The drawings all show explanatory diagrams of the magnetic recording and reproducing apparatus of the present invention, and FIG. 1 is a block diagram of a monochrome type of the same device, FIG. 2 is a block diagram of a color type of the same device, and FIG. 3 is a block diagram of the same device. The variable step AD circuit used, Fig. 4 is a characteristic diagram of the same device, Fig. 5 is a configuration diagram of a counter type FM modulator used in the same device, Fig. 6 is an explanatory waveform diagram of Fig. 5, and Fig. 7 is the same. A configuration diagram of a counter-type FM demodulator used in the device, FIG. 8 is an explanatory waveform diagram of FIG. 7, FIG. 9 is a circuit diagram of a synchronization detection circuit used in the device, and FIG. 10 is an explanatory waveform diagram of FIG. 9. Figure, 11th
The figure is a block diagram of a dropout compatible memory used in the same device, FIG. 12 is an explanatory diagram of FIG. 11, FIG. 13 is a block diagram of an interpolator used in the same device, and FIG. 14 is an explanatory diagram of FIG. 13. shows. (1)(27)...Image sensor, (4)(30
)(31)...Variable step AD converter, (6
)(33)(39)...Counter type FM modulator, (
8)(36)(42)...Magnetic head, (12)(
45) (57) Counter type FM demodulator, (13>
...Controller, (22) (49) (59)・
...Image memo, (23) (52) (53) (54
)...DA converter, (25)...RF modulator, (51)...Color Brosse 7-na.

Claims (2)

[Claims] (1) An image sensor that performs photoelectric conversion, a variable step AD converter that AD converts the output of the image sensor, and a counter-type FM modulator that FM modulates digital data to which the AD converter output is added; The F
A magnetic head to which an M modulator output is applied and records on a magnetic tape or reproduces data recorded on the magnetic tape, and a counter-type FM demodulates the signal recorded on the magnetic tape by the magnetic head. a demodulator and the FM
1. A magnetic recording and reproducing apparatus comprising a controller to which demodulated output of a demodulator and various operation inputs are applied, and is capable of recording and reproducing image signals on the magnetic tape. (2) An image sensor that performs photoelectric conversion, a first color process amplifier that amplifies the output of the image sensor, and a variable step type first color process amplifier that is connected to the output side of the color process amplifier via a DC regeneration circuit. 1st and 2nd AD
converter, and a counter-type first FM connected to the output side of the first AD converter and FM modulating the luminance component.

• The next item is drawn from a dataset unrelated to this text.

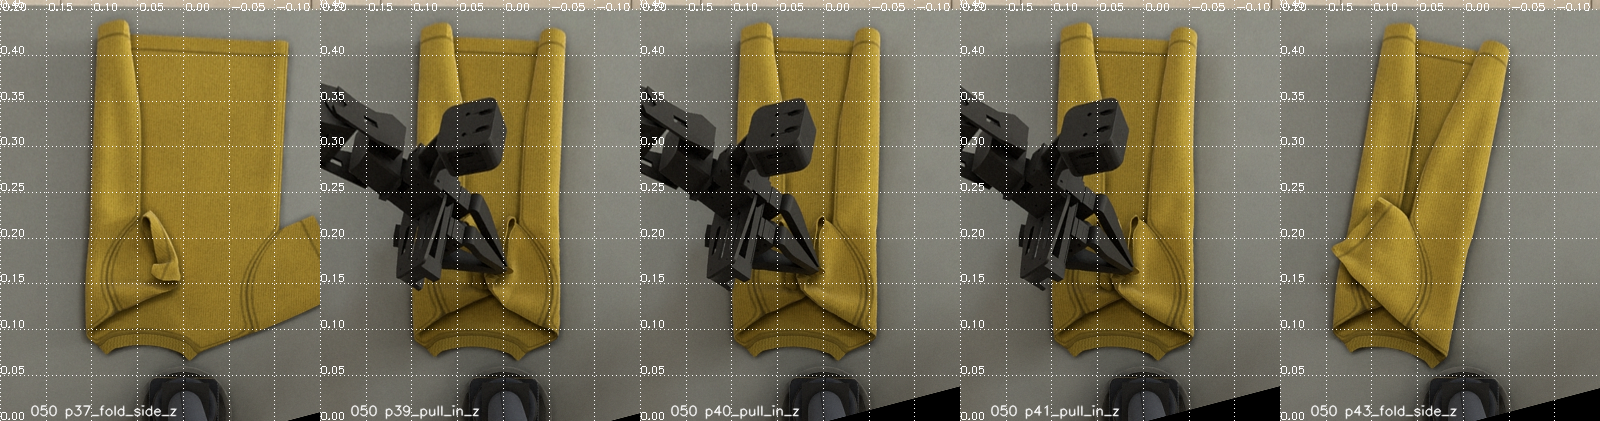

a modulator, a counter-type second FM modulator connected to the output side of the second AD converter for FM modulating the color difference signal, and recording the Y component and the color difference signal respectively on a magnetic tape or recording the color difference signal on the magnetic tape. first and second magnetic heads for reproducing the Y component and color difference signals recorded in the first and second magnetic heads;
counter-type first and second FM demodulators each connected to the magnetic head, the first and second AD converters, the first and second modulators, the first and second AD converters, the first and second modulators, and the CPU connected to first and second demodulators
A magnetic recording and reproducing apparatus comprising: a magnetic recording and reproducing apparatus capable of recording and reproducing color image signals on the magnetic tape.